Have rental properties is a good substitute for a pension, in most cases it can be more fruitful also, if run well. A popular trend is rather than let the property to one tenant, is to instead let to multiple tenants, in other words, set the property up as a HMO.
Insuring a HMO is not as easy or straight forward as insuring a standard let property – most insurers do not like the additional tenant exposure and the increased fire risk; so you’ll need to contact a specialist intermediary who can broker the policies for you.
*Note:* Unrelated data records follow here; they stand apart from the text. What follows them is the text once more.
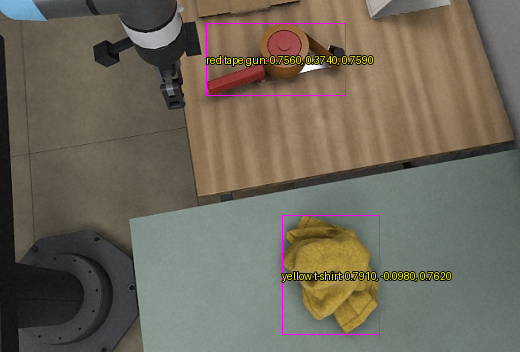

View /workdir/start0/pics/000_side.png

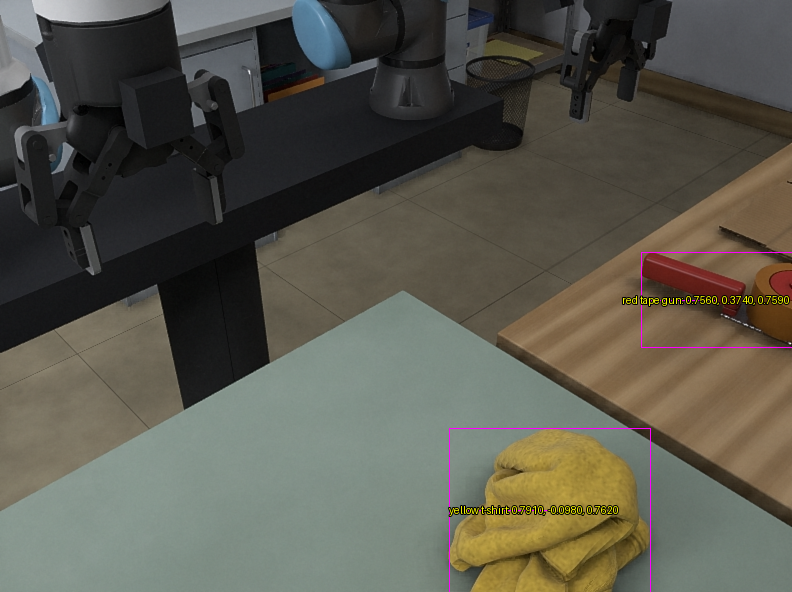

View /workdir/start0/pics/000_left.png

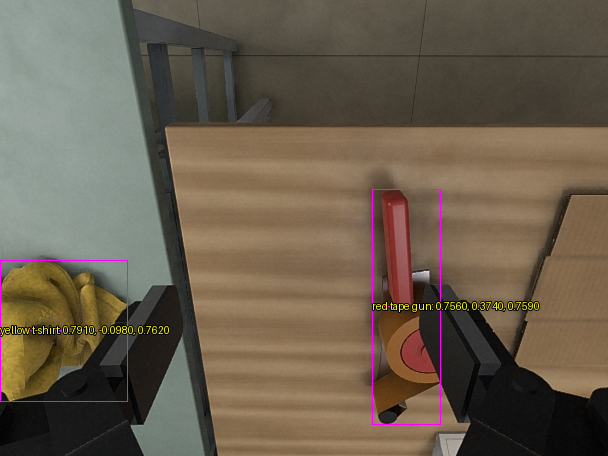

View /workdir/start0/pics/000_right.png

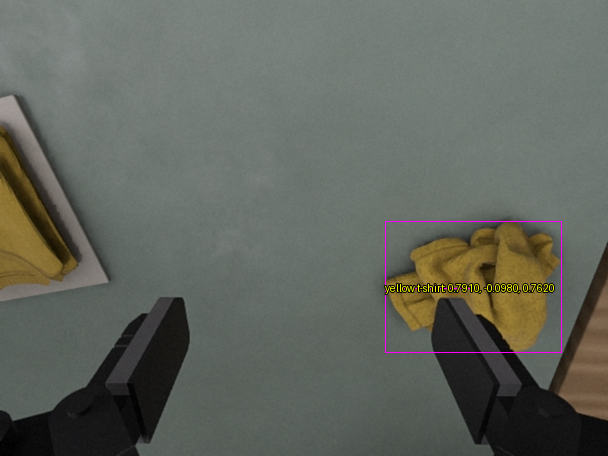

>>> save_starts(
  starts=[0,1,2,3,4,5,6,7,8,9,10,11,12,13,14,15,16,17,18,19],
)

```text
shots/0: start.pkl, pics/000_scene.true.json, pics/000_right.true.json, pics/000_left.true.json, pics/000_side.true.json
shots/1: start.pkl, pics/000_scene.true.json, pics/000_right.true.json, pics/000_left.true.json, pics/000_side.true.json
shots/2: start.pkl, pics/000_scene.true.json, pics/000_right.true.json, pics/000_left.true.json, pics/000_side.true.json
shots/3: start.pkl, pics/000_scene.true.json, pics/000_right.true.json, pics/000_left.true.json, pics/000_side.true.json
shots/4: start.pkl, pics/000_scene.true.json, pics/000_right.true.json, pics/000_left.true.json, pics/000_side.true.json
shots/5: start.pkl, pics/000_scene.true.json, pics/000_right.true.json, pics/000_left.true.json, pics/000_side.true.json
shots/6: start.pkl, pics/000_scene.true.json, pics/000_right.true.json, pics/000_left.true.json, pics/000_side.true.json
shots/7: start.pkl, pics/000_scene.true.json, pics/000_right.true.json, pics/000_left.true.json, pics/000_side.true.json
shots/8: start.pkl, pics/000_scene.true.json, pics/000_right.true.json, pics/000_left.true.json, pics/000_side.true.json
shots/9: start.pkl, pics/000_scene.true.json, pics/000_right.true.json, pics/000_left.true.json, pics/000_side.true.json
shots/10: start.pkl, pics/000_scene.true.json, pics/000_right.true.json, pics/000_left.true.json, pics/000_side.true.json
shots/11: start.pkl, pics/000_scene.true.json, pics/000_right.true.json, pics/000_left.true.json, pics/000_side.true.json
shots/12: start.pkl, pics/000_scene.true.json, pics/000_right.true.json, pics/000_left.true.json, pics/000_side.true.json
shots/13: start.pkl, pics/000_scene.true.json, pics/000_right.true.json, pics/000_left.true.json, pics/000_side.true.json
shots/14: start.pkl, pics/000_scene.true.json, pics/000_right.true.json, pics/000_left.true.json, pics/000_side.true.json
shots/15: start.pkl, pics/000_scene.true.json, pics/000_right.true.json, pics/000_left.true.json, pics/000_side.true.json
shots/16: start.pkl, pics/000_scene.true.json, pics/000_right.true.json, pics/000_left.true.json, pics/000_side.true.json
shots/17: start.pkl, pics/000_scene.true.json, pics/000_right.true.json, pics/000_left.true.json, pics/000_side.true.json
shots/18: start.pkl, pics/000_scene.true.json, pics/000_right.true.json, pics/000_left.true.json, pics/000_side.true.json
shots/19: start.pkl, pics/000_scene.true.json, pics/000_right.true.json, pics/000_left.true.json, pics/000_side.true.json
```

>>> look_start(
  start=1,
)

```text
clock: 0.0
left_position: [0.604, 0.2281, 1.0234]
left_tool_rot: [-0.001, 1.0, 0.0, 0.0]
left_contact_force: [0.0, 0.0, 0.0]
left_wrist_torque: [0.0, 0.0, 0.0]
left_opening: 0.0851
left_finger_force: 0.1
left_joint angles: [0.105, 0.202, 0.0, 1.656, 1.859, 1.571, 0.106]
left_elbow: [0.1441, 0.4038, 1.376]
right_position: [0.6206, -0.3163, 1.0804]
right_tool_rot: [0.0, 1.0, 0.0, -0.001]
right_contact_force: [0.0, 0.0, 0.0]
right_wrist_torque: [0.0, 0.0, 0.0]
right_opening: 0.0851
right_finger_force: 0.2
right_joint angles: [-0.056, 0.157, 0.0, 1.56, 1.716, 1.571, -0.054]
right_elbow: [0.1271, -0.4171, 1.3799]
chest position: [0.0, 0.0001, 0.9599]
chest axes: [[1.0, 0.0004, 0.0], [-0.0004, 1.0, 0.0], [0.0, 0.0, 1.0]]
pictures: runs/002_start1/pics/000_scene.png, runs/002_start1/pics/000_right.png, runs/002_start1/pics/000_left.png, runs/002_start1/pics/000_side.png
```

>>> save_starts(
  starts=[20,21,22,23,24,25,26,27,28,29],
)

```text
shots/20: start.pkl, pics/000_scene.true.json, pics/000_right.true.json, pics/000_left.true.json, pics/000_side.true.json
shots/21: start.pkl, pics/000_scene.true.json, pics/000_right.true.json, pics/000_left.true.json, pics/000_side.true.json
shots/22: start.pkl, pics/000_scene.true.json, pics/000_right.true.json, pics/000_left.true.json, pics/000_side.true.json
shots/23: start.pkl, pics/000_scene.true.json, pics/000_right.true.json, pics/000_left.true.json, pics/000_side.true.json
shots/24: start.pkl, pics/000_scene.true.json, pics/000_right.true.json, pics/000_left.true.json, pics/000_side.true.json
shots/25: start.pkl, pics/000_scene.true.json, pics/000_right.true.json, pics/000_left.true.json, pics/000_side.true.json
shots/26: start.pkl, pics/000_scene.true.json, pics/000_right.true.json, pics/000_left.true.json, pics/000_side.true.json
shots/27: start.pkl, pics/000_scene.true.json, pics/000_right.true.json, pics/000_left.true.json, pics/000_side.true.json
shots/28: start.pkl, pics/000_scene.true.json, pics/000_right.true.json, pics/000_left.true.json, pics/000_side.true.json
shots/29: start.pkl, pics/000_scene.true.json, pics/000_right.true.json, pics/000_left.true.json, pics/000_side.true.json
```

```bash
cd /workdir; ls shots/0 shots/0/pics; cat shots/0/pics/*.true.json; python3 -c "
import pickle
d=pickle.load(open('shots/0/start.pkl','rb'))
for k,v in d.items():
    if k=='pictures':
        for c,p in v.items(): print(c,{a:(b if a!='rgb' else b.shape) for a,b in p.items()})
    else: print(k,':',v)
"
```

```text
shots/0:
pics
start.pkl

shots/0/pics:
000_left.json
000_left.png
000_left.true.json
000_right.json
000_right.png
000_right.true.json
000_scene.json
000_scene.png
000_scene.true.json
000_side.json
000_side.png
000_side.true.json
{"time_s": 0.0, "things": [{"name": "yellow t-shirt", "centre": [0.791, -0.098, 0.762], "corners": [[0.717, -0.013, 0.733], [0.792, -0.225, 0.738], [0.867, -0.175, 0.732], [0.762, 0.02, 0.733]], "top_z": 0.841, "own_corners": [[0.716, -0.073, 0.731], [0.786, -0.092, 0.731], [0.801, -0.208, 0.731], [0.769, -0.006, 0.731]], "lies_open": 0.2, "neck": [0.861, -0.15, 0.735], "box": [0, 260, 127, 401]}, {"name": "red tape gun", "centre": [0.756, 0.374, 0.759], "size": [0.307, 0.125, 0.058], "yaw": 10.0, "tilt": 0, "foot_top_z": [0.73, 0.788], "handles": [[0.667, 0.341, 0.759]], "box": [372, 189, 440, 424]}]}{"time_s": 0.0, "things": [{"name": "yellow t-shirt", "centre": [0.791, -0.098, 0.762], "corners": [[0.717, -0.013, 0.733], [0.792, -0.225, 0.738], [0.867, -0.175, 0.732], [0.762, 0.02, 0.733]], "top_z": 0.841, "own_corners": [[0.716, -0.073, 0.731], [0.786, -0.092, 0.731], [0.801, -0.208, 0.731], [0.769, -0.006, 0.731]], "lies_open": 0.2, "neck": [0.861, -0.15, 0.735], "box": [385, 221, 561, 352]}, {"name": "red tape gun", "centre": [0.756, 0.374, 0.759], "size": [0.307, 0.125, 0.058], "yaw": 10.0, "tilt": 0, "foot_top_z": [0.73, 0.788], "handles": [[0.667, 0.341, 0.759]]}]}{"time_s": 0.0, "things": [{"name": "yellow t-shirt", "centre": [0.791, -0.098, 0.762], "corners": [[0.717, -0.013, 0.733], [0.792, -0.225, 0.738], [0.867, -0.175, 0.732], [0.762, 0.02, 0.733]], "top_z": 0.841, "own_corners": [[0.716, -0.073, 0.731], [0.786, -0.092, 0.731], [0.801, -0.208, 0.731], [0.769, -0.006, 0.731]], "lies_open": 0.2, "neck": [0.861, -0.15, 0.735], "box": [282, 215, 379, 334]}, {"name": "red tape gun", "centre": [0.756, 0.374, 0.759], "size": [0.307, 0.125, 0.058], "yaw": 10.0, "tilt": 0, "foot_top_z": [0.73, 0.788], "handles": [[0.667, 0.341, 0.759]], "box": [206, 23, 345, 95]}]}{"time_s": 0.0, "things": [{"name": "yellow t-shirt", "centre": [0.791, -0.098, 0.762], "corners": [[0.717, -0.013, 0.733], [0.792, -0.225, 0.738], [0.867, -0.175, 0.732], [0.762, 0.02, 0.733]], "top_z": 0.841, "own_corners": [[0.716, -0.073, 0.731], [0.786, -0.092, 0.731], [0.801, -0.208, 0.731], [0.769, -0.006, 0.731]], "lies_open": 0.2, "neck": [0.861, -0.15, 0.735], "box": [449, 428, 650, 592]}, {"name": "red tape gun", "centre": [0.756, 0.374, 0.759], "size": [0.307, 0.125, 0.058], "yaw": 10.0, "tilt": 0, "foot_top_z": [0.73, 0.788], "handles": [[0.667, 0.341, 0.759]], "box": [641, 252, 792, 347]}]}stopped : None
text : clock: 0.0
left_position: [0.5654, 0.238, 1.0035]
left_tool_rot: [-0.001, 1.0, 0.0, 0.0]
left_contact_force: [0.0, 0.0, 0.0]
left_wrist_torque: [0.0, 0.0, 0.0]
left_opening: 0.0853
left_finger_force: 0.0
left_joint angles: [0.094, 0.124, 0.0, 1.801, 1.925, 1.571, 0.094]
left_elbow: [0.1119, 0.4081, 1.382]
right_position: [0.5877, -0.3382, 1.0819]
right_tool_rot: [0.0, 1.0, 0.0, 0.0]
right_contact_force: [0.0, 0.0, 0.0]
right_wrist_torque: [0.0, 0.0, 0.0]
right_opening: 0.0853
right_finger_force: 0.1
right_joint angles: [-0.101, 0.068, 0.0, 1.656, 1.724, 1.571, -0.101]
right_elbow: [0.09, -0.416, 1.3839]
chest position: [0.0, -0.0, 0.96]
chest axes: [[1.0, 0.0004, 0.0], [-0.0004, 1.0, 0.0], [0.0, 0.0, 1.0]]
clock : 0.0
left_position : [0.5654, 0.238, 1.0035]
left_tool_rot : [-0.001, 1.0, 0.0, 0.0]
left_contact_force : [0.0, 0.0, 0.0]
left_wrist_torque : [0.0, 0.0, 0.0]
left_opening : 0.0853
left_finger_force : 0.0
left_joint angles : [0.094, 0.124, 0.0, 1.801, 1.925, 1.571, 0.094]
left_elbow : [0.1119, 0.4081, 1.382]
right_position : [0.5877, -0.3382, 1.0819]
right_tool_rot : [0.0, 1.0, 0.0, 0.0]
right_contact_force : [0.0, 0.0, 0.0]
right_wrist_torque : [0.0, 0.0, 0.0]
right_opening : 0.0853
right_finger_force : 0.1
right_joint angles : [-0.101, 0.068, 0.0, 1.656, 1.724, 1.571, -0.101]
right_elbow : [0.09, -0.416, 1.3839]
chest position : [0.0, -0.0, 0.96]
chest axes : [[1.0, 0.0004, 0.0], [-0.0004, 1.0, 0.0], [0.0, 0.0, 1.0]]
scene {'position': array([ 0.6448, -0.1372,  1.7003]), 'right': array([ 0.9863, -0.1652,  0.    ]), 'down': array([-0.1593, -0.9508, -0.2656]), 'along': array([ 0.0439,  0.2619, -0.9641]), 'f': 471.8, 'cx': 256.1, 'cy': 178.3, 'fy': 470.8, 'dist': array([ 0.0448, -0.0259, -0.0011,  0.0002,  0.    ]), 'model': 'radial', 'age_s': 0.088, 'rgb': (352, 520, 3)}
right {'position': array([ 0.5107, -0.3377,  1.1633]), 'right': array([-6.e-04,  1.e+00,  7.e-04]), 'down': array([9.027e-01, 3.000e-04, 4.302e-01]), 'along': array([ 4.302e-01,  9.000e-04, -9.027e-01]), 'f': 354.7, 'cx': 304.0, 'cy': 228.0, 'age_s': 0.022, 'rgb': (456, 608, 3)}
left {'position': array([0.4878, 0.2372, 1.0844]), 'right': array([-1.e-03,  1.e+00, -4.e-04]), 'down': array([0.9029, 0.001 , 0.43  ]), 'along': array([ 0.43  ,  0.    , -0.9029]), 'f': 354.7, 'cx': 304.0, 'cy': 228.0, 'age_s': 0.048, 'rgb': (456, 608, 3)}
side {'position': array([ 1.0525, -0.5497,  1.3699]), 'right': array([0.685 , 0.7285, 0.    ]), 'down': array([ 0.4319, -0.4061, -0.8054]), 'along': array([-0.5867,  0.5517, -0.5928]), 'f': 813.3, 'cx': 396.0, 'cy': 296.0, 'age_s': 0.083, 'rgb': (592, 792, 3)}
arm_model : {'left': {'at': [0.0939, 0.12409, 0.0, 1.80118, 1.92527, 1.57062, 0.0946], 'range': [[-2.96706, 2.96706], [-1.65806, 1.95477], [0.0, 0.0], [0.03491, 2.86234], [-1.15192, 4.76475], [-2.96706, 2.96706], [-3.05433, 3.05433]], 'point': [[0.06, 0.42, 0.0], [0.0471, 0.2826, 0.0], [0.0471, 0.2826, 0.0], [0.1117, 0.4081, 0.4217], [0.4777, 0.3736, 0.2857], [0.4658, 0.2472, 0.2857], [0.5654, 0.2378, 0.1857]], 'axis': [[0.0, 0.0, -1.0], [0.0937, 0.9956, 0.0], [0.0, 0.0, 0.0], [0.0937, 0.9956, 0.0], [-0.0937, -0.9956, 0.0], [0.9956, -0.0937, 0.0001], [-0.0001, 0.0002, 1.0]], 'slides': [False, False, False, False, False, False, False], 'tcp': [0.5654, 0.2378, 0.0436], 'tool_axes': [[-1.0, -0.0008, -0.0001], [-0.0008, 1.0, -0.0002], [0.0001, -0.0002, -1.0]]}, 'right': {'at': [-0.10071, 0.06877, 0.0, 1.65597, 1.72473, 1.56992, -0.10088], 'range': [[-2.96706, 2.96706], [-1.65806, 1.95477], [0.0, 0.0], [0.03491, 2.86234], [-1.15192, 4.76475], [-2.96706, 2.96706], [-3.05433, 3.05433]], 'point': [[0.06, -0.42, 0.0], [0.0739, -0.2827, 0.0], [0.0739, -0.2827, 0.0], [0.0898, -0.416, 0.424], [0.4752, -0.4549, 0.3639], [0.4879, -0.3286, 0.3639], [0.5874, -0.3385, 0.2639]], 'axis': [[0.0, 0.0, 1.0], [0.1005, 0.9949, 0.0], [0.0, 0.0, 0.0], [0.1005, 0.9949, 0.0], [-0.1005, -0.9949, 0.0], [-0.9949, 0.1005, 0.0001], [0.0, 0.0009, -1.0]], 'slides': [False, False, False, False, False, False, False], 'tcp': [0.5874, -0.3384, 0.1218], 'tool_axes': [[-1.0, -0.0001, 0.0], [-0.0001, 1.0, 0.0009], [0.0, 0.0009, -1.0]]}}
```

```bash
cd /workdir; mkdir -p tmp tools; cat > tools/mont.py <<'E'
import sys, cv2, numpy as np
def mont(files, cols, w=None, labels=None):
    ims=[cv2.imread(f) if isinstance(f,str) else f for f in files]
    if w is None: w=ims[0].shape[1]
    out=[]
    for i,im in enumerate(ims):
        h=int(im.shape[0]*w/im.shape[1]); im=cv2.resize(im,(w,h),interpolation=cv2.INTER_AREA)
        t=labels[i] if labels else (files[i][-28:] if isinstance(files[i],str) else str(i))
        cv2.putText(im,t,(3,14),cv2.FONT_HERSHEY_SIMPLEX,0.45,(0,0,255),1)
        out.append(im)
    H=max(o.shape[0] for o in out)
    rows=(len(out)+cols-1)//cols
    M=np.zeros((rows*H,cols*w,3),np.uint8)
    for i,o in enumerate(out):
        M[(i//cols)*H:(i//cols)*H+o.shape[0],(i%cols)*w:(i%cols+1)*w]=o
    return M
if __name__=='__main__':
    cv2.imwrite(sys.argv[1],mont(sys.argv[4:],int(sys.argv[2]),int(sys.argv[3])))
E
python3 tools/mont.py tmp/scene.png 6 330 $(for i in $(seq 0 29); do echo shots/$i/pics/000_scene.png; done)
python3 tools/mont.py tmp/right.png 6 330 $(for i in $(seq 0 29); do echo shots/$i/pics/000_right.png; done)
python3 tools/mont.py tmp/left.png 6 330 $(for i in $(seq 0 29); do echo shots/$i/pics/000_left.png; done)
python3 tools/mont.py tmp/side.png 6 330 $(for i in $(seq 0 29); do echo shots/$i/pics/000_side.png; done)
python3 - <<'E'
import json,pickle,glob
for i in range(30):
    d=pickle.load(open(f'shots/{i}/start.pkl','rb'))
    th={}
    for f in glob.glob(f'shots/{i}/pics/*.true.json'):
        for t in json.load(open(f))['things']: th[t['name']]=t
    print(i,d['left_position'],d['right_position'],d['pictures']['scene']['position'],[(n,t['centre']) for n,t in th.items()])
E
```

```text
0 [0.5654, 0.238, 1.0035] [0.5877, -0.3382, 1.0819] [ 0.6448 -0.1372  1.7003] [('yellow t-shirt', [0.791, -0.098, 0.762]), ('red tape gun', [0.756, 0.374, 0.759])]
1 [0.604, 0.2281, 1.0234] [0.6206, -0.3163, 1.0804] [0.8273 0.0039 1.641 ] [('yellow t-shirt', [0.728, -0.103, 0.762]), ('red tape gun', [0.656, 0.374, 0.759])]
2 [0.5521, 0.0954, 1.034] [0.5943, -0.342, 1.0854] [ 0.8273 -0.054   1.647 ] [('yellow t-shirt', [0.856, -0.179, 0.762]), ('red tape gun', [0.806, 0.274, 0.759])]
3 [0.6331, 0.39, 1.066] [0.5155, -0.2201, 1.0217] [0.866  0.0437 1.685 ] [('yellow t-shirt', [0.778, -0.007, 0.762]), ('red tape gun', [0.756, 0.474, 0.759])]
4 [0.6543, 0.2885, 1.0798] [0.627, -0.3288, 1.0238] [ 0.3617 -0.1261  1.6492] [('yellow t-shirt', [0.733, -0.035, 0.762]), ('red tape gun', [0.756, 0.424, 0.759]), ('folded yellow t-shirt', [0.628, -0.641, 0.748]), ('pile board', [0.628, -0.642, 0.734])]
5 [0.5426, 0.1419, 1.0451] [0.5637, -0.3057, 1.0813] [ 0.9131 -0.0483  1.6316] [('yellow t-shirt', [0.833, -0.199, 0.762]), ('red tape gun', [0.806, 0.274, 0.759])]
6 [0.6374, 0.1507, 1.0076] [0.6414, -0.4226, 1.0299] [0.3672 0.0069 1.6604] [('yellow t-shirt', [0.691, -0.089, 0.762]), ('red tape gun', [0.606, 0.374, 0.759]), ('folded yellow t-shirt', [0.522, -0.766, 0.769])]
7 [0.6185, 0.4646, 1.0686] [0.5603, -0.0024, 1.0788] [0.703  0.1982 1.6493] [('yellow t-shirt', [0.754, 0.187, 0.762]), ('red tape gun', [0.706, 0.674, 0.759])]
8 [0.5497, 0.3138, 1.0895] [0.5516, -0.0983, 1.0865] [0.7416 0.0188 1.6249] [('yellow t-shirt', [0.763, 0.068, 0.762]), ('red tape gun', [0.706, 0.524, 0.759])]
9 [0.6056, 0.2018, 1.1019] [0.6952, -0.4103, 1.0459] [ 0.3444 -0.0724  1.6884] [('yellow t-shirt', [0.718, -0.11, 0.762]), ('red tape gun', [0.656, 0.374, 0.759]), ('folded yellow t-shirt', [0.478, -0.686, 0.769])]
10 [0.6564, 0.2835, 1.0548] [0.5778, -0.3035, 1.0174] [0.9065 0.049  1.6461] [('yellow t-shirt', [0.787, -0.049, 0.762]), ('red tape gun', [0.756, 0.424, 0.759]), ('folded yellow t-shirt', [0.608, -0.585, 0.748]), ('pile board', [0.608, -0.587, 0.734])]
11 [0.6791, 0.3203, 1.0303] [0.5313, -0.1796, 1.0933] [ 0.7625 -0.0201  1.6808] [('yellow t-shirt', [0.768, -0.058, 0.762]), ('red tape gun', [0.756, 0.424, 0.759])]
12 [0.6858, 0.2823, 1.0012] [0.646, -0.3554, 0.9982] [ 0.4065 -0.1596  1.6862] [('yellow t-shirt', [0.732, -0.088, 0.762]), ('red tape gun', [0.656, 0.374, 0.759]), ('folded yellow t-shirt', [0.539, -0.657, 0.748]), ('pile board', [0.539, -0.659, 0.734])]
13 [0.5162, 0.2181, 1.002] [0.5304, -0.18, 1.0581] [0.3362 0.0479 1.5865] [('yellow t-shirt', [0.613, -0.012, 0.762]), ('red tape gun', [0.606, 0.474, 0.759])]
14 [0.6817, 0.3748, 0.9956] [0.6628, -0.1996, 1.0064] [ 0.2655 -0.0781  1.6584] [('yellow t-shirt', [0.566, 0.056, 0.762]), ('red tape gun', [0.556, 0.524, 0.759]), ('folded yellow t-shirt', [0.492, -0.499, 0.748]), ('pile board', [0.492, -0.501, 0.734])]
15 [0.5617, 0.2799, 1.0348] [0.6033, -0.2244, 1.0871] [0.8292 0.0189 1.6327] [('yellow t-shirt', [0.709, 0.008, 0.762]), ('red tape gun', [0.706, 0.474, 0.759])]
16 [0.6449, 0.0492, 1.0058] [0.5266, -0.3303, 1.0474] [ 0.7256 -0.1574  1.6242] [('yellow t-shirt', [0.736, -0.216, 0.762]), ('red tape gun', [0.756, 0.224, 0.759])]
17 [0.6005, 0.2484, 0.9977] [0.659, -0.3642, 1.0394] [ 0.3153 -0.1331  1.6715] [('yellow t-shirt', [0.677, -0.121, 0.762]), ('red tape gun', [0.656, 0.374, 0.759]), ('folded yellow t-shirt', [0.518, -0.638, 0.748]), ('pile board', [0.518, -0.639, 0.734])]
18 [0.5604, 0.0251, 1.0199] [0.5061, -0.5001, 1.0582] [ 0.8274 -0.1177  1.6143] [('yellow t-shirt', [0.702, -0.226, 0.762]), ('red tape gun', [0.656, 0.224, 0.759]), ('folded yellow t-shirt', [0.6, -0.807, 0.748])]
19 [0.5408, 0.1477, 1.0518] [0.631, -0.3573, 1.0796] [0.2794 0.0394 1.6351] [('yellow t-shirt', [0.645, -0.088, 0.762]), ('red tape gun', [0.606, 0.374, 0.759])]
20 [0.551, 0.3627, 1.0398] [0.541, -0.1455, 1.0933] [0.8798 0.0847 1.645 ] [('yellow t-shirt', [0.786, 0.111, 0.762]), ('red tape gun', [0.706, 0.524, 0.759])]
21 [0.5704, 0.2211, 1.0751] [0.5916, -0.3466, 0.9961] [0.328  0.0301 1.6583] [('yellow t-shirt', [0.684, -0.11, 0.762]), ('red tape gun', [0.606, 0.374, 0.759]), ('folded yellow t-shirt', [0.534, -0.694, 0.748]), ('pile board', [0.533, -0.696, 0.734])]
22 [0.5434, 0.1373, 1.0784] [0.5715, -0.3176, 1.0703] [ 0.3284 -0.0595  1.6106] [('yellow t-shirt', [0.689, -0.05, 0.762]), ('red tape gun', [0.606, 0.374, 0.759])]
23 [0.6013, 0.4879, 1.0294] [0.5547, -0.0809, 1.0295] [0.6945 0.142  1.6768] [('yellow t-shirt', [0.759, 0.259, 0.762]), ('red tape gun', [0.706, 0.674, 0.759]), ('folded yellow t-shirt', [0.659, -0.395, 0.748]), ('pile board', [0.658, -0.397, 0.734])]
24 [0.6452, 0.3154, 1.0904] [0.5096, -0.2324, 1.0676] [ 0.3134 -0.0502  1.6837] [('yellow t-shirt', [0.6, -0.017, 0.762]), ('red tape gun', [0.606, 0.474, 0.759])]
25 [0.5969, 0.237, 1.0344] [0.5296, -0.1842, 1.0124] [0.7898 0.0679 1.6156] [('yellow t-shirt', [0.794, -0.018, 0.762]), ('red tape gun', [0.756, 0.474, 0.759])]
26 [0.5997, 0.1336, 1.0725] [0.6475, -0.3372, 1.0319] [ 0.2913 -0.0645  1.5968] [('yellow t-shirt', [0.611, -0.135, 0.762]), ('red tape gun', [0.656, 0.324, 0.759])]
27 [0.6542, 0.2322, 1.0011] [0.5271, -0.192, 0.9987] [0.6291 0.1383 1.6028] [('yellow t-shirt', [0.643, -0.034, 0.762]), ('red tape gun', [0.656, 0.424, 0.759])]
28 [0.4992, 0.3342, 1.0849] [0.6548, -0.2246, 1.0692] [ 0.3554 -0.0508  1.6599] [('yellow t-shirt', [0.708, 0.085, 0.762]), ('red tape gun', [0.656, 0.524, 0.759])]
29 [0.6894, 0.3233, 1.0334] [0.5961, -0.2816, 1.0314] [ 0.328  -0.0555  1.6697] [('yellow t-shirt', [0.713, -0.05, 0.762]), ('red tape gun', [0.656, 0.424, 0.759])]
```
What you’ll need to be astute to is the tenants you’ll be having in your property; a lot of landlords can be blasé on the prospect when disclosing this information. This is often not intentional, but due to the quantities of rooms they will have available, they may not know how many professional tenants they have, how many students they have or how many DSS tenants they have at any particular time – but having this information is vital to material facts of any quote/policy being correct at the point of claim.
If you allow cooking in the rooms, oppose to having a communal cooking area, in most if not all cases insurers will want any cooking carried in tenant’s rooms to be at/in a designated area, such as a kitchenette with a fire alarm fitted into the room. Not adhering to this is extremely hard to obtain terms for; and not to mention a huge fire risk for your property!
Aside from the above; the rest is pretty straight forward, in the sense that you’ll provide all the normal information, such as, year of build, construction type, claims history etc.